Beware the anarchy of a political vacuum after a military intervention! This was a key conclusion from the second debate in the ‘Lessons from History’ series, held in Brussels by Friends of Europe on 24 September 2019. Featuring three peace and security experts, with deep expertise and work experience in the Balkans, the event explored lessons learned from the Kosovo conflict* in 1999 and current challenges for the region’s stability and prosperity.

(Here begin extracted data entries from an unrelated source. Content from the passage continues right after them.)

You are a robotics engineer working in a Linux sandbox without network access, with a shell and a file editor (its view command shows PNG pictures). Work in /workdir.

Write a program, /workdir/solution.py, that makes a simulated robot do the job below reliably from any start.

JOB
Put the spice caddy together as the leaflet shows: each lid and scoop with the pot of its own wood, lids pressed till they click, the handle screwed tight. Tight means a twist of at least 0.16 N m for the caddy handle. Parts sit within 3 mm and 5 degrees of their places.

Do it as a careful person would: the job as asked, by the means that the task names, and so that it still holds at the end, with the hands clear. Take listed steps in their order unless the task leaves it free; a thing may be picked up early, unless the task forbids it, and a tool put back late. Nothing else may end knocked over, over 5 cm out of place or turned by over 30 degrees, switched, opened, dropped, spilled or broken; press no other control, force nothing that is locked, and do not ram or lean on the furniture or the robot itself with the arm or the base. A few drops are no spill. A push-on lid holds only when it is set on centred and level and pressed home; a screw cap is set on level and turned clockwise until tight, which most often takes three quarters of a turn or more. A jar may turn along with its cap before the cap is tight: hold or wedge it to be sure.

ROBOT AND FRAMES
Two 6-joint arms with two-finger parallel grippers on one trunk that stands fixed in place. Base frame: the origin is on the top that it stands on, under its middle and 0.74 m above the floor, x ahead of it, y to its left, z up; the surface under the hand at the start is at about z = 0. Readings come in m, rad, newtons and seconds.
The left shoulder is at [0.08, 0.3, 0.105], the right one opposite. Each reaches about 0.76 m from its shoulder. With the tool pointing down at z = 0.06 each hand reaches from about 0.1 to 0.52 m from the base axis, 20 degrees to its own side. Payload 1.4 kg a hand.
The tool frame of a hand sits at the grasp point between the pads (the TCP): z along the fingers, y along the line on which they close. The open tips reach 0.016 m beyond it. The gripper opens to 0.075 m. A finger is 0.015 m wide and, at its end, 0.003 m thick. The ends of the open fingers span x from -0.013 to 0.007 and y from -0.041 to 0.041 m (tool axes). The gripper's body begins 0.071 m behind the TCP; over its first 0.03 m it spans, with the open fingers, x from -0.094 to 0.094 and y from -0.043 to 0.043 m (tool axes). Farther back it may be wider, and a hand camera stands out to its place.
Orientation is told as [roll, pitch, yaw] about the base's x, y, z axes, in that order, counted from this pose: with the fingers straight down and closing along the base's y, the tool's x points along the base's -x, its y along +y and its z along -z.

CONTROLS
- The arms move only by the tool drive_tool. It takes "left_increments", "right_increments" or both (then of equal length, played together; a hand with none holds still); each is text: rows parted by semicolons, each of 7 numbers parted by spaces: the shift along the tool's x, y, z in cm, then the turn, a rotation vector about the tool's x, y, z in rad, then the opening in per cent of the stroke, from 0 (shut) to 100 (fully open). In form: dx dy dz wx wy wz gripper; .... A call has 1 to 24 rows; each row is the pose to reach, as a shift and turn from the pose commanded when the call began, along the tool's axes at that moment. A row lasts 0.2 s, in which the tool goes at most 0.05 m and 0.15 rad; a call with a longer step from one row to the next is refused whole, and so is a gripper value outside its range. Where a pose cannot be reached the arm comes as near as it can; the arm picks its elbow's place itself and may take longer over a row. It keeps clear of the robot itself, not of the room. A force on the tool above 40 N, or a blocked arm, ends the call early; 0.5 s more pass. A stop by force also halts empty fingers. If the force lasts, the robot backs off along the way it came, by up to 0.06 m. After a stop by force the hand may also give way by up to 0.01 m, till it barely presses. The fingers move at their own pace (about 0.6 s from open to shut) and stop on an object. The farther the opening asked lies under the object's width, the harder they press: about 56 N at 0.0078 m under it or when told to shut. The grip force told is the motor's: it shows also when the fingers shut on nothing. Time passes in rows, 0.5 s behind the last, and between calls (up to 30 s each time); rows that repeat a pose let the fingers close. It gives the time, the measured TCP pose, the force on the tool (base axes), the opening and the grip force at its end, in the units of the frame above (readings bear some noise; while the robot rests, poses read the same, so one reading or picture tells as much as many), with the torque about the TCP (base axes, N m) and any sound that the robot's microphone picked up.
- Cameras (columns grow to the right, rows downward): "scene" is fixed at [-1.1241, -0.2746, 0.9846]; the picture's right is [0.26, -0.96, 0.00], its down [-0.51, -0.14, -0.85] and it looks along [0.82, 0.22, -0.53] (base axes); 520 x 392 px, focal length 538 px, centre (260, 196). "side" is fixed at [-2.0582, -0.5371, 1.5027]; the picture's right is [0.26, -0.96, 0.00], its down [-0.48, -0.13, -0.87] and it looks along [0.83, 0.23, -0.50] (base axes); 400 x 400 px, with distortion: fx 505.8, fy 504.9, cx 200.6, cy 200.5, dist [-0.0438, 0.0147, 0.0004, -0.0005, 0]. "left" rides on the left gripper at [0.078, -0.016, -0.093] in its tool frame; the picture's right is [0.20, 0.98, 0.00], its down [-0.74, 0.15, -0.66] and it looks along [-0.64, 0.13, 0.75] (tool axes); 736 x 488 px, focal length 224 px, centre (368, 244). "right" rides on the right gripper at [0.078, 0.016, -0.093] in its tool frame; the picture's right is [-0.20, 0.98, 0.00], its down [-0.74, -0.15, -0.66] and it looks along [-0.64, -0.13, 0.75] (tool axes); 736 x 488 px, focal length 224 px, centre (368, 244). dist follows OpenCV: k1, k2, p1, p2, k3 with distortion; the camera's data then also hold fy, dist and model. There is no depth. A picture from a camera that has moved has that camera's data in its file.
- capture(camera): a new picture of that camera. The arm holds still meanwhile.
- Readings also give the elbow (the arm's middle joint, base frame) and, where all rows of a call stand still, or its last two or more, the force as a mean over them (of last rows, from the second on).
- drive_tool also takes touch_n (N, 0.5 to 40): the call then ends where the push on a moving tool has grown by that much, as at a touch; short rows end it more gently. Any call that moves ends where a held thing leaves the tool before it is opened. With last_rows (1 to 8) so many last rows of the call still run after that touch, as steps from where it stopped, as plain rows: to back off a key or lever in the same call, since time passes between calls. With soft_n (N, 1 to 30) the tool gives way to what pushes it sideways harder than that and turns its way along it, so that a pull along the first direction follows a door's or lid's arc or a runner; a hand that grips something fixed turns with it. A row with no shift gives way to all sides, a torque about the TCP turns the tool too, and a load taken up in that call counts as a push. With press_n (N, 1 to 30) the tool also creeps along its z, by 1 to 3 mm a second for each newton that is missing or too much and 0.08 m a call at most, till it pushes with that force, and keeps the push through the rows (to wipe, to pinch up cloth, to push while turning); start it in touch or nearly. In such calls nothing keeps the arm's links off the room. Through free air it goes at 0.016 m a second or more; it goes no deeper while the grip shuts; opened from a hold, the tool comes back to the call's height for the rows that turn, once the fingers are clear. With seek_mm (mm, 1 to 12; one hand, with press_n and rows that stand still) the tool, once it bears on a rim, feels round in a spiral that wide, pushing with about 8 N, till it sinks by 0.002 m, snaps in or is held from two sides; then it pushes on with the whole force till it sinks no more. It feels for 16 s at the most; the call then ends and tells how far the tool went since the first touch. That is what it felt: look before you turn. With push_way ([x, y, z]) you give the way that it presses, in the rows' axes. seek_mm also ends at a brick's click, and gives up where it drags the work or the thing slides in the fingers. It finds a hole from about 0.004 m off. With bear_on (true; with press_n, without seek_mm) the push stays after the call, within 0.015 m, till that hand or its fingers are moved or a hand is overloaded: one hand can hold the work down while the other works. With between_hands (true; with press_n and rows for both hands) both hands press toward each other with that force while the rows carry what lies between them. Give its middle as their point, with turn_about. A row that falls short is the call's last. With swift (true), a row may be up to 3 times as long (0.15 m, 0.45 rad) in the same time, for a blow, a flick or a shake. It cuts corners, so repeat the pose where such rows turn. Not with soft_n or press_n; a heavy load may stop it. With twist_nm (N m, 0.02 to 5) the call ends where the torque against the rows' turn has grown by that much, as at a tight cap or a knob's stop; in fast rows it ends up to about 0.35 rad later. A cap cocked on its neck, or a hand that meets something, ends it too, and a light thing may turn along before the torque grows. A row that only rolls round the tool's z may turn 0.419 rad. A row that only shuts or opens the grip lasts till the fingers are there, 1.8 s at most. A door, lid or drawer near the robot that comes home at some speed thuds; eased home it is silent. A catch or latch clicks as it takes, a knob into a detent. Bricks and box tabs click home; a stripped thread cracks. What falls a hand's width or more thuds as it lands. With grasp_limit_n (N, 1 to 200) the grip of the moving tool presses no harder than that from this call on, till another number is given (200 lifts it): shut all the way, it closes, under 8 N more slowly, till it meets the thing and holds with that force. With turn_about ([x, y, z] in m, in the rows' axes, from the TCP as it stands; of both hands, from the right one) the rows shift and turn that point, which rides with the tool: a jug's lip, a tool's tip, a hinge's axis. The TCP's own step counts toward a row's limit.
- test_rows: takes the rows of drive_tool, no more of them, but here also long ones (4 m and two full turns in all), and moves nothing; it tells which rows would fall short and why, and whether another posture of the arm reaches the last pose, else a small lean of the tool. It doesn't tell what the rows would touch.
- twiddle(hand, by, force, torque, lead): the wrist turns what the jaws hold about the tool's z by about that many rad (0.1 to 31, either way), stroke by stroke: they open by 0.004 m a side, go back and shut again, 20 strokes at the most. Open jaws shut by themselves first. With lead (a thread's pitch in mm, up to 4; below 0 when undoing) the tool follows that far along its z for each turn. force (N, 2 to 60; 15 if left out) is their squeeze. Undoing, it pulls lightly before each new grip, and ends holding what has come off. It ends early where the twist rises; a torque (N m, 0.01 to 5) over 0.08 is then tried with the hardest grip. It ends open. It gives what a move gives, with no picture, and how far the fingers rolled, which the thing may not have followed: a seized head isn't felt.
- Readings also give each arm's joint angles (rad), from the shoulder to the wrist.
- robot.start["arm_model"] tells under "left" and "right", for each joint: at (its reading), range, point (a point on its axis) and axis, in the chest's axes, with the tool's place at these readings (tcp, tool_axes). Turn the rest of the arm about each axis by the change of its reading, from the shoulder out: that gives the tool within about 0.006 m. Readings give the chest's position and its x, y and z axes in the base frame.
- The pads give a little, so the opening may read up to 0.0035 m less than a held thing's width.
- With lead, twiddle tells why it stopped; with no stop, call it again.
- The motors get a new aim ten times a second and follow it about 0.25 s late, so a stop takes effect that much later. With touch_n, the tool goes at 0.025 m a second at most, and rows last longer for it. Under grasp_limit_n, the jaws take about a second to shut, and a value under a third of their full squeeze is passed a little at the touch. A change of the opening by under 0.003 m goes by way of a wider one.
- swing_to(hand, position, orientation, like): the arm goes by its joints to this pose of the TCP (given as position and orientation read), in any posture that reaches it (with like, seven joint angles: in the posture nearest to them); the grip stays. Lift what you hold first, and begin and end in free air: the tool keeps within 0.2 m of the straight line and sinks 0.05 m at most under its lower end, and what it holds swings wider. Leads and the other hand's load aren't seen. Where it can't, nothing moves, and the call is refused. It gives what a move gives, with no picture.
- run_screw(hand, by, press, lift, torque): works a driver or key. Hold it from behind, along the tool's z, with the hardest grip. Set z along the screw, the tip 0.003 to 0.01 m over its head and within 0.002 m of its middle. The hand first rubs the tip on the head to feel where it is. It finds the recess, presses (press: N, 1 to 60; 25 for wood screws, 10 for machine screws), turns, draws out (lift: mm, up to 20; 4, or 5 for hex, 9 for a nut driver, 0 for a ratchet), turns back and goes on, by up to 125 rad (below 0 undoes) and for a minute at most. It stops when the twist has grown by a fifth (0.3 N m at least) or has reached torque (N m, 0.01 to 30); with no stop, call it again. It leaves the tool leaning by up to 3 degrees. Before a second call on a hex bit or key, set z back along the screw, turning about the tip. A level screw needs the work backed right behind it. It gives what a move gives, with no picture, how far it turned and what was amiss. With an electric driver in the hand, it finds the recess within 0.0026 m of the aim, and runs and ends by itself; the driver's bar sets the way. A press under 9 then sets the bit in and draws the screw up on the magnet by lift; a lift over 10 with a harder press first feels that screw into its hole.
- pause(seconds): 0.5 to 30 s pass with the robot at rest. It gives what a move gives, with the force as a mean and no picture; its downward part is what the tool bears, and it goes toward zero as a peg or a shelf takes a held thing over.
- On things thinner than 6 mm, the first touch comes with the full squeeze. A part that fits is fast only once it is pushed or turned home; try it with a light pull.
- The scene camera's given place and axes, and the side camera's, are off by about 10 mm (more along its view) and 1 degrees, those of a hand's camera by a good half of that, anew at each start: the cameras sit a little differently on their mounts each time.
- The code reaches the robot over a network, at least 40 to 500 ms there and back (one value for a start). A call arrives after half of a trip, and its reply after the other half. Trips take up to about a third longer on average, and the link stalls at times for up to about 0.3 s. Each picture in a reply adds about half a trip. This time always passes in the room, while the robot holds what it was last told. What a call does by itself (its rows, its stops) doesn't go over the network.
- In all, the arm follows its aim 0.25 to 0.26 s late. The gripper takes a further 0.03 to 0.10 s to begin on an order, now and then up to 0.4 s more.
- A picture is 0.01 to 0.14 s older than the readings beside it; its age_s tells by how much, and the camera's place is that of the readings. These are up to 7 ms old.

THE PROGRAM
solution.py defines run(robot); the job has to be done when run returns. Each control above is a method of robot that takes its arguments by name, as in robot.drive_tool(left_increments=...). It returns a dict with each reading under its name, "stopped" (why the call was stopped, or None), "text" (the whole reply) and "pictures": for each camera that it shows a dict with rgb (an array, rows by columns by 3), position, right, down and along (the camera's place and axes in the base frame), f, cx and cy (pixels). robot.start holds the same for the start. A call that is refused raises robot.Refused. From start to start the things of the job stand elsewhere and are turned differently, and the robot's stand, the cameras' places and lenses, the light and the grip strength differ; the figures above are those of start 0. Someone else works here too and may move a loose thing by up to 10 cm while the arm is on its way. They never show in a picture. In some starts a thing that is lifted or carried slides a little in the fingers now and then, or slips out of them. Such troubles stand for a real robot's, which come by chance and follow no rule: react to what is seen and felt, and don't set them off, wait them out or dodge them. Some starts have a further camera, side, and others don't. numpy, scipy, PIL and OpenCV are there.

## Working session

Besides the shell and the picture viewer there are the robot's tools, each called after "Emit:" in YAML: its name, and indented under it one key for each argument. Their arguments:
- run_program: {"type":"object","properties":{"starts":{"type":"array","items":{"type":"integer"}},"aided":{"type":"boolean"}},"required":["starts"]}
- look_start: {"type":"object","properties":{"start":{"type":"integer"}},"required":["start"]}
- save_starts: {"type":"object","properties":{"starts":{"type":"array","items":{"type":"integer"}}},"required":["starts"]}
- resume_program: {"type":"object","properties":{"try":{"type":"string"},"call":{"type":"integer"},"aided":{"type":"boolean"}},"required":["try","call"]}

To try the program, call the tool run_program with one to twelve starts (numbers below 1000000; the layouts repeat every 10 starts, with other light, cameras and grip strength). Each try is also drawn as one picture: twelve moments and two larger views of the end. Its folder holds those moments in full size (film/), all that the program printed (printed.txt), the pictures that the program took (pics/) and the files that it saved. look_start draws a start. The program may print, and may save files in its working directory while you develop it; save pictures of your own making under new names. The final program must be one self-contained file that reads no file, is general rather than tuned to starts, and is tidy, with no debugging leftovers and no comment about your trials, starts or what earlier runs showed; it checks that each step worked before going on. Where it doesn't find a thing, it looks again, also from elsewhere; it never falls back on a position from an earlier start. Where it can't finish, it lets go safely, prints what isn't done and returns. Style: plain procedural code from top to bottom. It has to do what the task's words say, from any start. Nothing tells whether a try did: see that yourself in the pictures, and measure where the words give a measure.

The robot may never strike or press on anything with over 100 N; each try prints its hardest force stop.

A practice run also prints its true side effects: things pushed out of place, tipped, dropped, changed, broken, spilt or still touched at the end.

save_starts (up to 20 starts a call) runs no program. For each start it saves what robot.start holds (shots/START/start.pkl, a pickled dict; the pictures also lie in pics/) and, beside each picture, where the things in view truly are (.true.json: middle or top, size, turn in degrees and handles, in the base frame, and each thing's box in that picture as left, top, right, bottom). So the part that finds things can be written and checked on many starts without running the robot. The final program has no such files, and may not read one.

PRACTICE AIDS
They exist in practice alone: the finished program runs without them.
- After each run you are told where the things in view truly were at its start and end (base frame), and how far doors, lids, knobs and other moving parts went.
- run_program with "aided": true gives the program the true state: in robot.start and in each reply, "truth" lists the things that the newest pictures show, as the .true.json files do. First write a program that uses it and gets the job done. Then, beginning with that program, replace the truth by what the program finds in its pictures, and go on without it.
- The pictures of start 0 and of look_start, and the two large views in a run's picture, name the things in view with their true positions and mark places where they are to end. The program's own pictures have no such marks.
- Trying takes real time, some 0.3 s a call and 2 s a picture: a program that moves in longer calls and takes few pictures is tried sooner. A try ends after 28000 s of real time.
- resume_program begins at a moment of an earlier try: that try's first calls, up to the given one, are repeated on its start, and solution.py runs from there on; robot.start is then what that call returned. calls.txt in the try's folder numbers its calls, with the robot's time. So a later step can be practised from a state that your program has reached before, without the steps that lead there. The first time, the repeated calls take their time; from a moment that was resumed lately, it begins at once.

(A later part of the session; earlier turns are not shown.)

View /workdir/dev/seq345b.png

“The international community’s response to Kosovo signalled a new proactive approach to preventing crimes against humanity,” said the moderator Jamie Shea, Senior Fellow, Friends of Europe and former deputy assistant secretary-general at NATO. He was eager to assess this controversial conflict’s legacy – with the benefit of two decades of hindsight – especially given the new Responsibility to Protect (R2P) commitment unanimously endorsed by the United Nations in 2005.

All three panellists agreed that Kosovo is now a safer and better place, thanks to the intervention of NATO and the European Union. At the time, military intervention there was seen as an “overwhelming humanitarian necessity” to protect the Kosovar Albanian minority from violence, remarked Mats Berdal, Professor of Security and Development at the Department of War Studies, King’s College London and Director of the Conflict, Security and Development Research Programme (CSDRG). He argued that, today, this action is widely considered as legitimate, despite initial legal ambiguities. This indicates a shift in the international community’s viewpoint, whereby state sovereignty is no longer considered as absolute when it comes to protecting a country’s minorities in dire circumstances.

The biggest lesson drawn from Kosovo is the danger of creating a “political vacuum” after military intervention, noted Andrew Gray, EU Editor at POLITICO Europe and former Reuters chief correspondent for the Balkans. This conclusion – backed up by the other panellists – is informed by his work as a journalist on the field, during the very volatile year right after the Kosovo conflict. He witnessed the regional chaos and violence suffered by all ethnic groups, especially the targeting of thousands of Serbs and other minorities right after the NATO bombing campaign. “One senior UN official in Kosovo told me that he felt there was too much tolerance for intolerance,” added Gray, despite the presence of a large NATO and UN civil administration.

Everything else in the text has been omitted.